Proverbs 5:21

Sermon preached on October 18, 2009 by Laurence W. Veinott. © Copyright 2009. All rights reserved. Other sermons can be found at http://www.cantonnewlife.org/.

Quotations are from The Holy Bible: New International Version (NIV). (Unless otherwise noted.) Copyright © 1973, 1978, 1984 by International Bible Society. Used by permission of Zondervan Publishing House.


Recently someone brought up the subject of buying Portobello mushrooms. The question was whether it was okay to take the stems off before you bought them because the recipe only called for the heads. She said that someone before her had done that—because some of what were there were only stems. So she did the same thing—but wondered if it was okay to do that?

Or what about downloading songs off the Internet using a bit torrent client and not paying for them? Is that okay? It seems likely that you will get away with it. I believe the record companies only sue people who host the songs. But is it okay to have songs that you haven't paid for? Is it okay to steal in little things like that? Some people would say that they would never have paid for them anyway, so the record companies aren't really losing any money. But that's just an empty rationalization.

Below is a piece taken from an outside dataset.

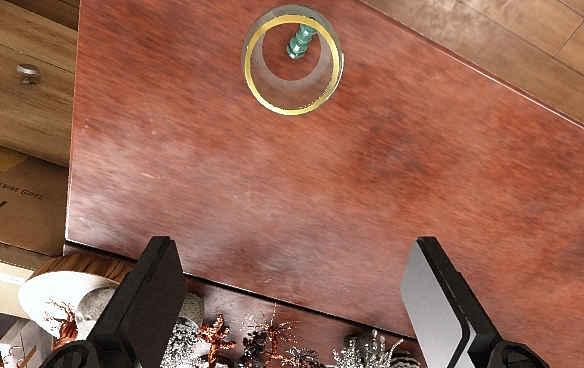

Or what about telling little white lies? Or cheating on an exam? Or did you ever lie to get out of an exam or get an extension on a paper? When I was in university I remember one day in my dorm I walked into a friend's room and he was painting another friend's face and arm with little red dots. The guy wasn't ready for an exam and was going to pretend that he had the measles or chickenpox.

Or what about fudging the facts a little on your resume? You really want to get the job so you present yourself in a little better light that you should. Is that okay?

Or what about not declaring income on your taxes? Or buying items out of state and not paying taxes on them and when tax time comes telling NY State that you didn't buy anything out of state.

But getting back to the mushrooms and breaking off the stems. I think one of the responses was,

"Would you have broken the stems off if someone was watching you?"



Aha! That's the key. She said she probably wouldn't have.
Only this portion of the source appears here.